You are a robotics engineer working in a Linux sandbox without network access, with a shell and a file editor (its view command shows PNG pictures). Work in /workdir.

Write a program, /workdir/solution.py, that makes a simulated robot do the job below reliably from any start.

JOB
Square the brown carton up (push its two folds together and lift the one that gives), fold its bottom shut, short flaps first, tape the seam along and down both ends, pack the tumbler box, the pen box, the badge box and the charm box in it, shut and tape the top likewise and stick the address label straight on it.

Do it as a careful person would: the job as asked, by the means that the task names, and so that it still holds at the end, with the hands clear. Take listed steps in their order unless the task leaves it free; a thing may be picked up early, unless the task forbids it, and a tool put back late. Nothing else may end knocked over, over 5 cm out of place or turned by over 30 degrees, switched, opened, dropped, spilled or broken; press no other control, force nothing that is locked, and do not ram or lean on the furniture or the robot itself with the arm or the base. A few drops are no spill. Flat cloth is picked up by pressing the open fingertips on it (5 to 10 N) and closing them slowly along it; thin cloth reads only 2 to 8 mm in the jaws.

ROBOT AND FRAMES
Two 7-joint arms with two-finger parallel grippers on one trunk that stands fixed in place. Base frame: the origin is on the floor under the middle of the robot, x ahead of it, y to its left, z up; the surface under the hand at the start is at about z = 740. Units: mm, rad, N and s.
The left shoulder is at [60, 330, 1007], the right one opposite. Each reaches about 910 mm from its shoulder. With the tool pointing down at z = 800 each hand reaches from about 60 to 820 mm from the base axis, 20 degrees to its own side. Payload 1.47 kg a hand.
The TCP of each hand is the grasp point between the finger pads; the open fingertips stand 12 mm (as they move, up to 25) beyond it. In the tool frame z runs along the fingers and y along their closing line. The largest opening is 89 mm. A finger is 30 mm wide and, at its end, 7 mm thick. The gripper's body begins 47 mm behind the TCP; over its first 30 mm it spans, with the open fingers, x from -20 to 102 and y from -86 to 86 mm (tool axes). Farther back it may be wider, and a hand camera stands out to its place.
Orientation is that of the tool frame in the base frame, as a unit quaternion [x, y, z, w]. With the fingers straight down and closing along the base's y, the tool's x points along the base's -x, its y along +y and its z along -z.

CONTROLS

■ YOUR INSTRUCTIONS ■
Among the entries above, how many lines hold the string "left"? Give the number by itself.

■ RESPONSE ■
2